The issue of whether a post-conviction motion is pending is a matter of federal law. See Gibson v. Klinger, 232 F.3d 799, 806 (10th Cir. 2000). The term "pending" includes "all of the time during which a state prisoner is attempting, through proper use of state court procedures, to exhaust state court remedies with regard to a particular post-conviction application." Barnett v. Lemaster, 167 F.3d 1321, 1323 (10th Cir. 1999).

The AEDPA time clock ran for 56 days, from August 24, 2000 to October 19, 2000, when Mr. Spence filed a Colo. Crim. P. Rule 35(b) motion in the state district court. See, e.g., Robinson v. Golder, 443 F.3d 718, 720-21 (10th Cir. 2006) (properly filed motion under Colo. R. Crim. P. 35(b) is a collateral attack that tolls the limitation period).

Because Mr. Spence did not appeal the district court's December 12, 2000 Order denying the Rule 35(b) motion, the AEDPA time period began to run again 45 days later, on January 26, 2001. See Gibson v. Klinger, 232 F.3d 799, 804 (10th Cir. 2000) (holding that "regardless of whether a petitioner actually appeals a denial of a post-conviction application, the limitations period is tolled during the period in which the petitioner could have sought an appeal under state law"); see also Colo. App. Rule 4(b)(1) (2000) (party must appeal a judgment or order within 45 days).

Mr. Spence's April 19, 2001 motion to reconsider the denial of his Colo. Crim. P. Rule 35(b) motion did not toll the limitation period because it was denied as untimely and, therefore, was not "properly filed" within the meaning of § 2244(d)(2). See Pace v. DiGuglielmo, 544 U.S. at 417 (postconviction motion is not "properly filed" if barred by the statute of limitations).

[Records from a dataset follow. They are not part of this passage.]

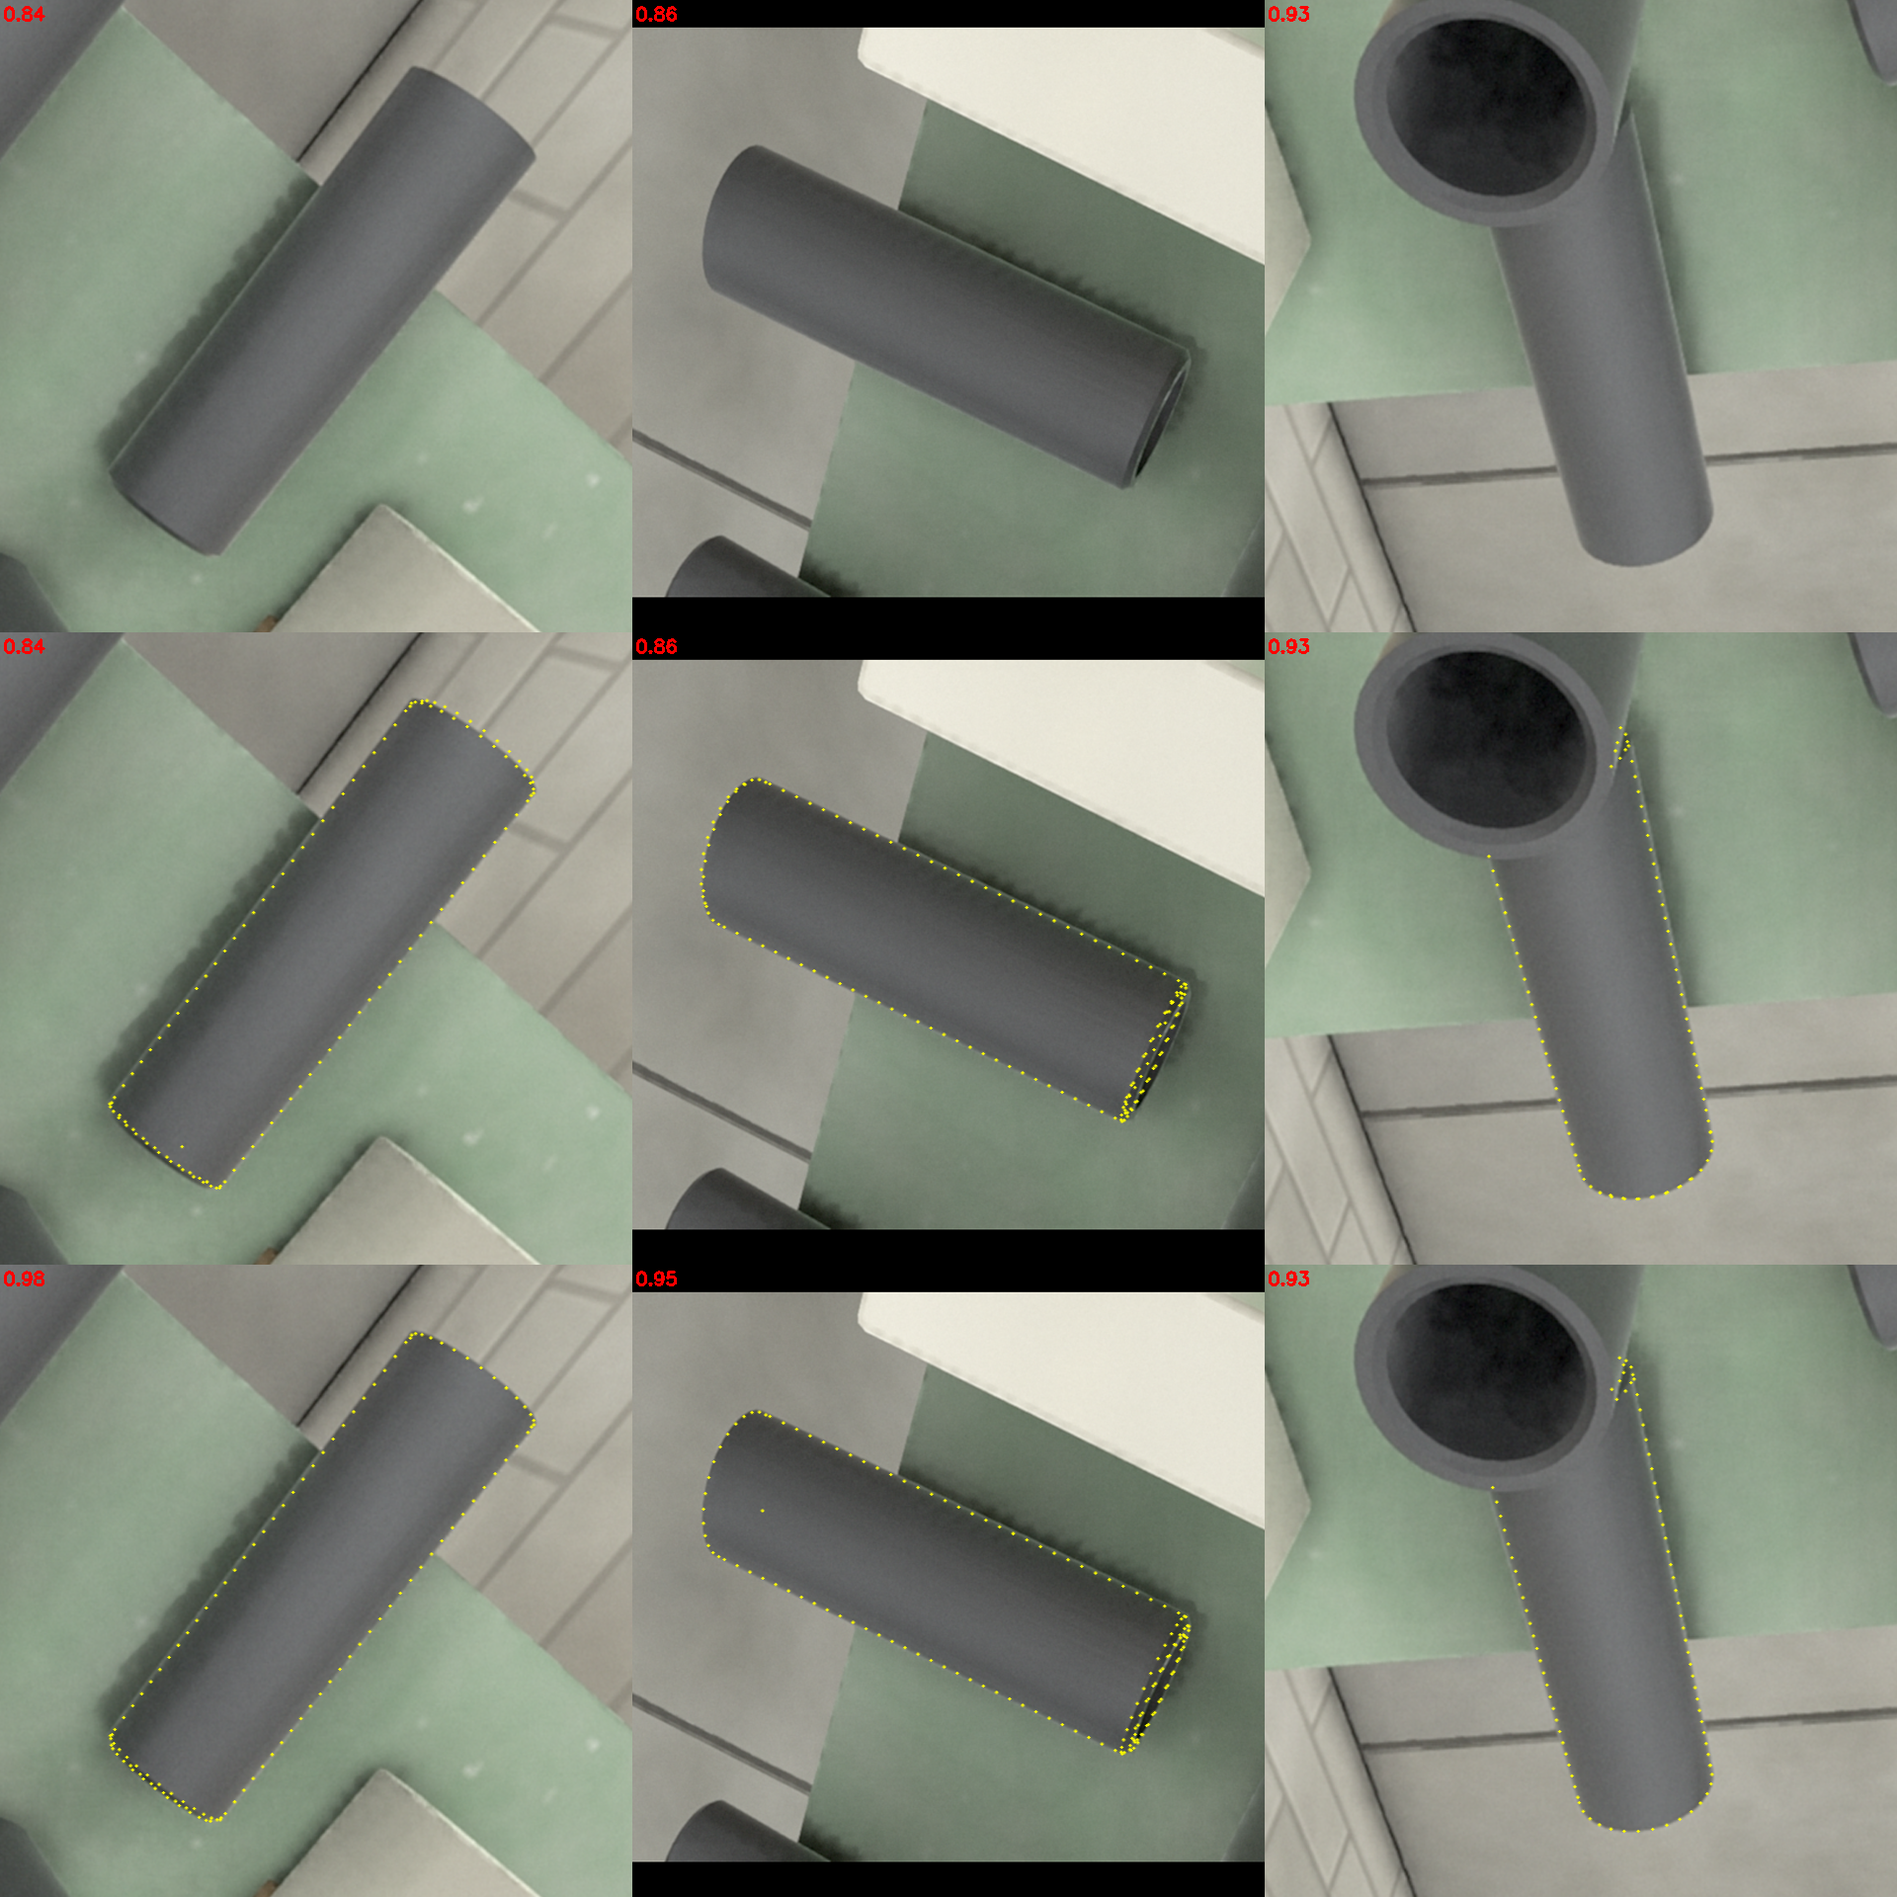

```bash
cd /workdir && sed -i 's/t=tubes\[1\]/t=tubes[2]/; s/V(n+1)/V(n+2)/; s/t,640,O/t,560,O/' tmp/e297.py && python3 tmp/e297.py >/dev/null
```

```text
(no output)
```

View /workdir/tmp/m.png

The AEDPA time clock ran unabated from January 26, 2001, until it expired 309 days later, in December 2001. Mr. Spence filed his second state post-conviction motion in December 16, 2002. However, state post-conviction motions filed after the passage of the one-year period are not relevant to the timeliness of the federal application. See Clark v. Oklahoma, 468 F.3d 711, 714 (10th Cir. 2004) ("Only state petitions for post-conviction relief filed within the one year allowed by AEDPA will toll the statute of limitations."); Fisher v. Gibson, 262 F.3d 1135, 1142-43 (10th Cir. 2001) (same). Accordingly, the Court finds that the § 2254 Application is time-barred unless equitable tolling applies.

III. Equitable Tolling

The one-year limitation period in 28 U.S.C. § 2244(d) is not jurisdictional and may be tolled for equitable reasons "in rare and exceptional circumstances." Gibson, 232 F.3d at 808 (internal quotation marks omitted); see also Miller v. Marr, 141 F.3d 976, 978 (10th Cir. 1998). Equitable tolling may be appropriate if (1) the petitioner is actually innocent; (2) an adversary's conduct or other extraordinary circumstance prevents the petitioner from timely filing; or (3) the petitioner actively pursues judicial remedies but files a defective pleading within the statutory period. See Holland, 130 S.Ct. at 2562; Gibson, 232 F.3d at 808. Simple excusable neglect is not sufficient to support equitable tolling. Gibson, 232 F.3d at 808. Furthermore, equitable tolling is appropriate only if the petitioner pursues his claims diligently. Miller, 141 F.3d at 978. The petitioner must "allege with specificity 'the steps he took to diligently pursue his federal claims.'" Yang v. Archuleta, 525 F.3d 925, 930 (10th Cir. 2008) (quoting Miller, 141 F.3d at 978)). Mr. Spence bears the burden of demonstrating that equitable tolling is appropriate in this action. See id.

Applicant argues in his Reply that the one-year period should be equitably tolled because he had a constitutional right to have counsel file a direct appeal of his conviction or sentence. (ECF No. 18 at 7-8). According to Mr. Spence, "a defendant does not need to express to counsel his intent to appeal for counsel to be constitutionally obligated to perfect defendant's appeal." (Id. at 7).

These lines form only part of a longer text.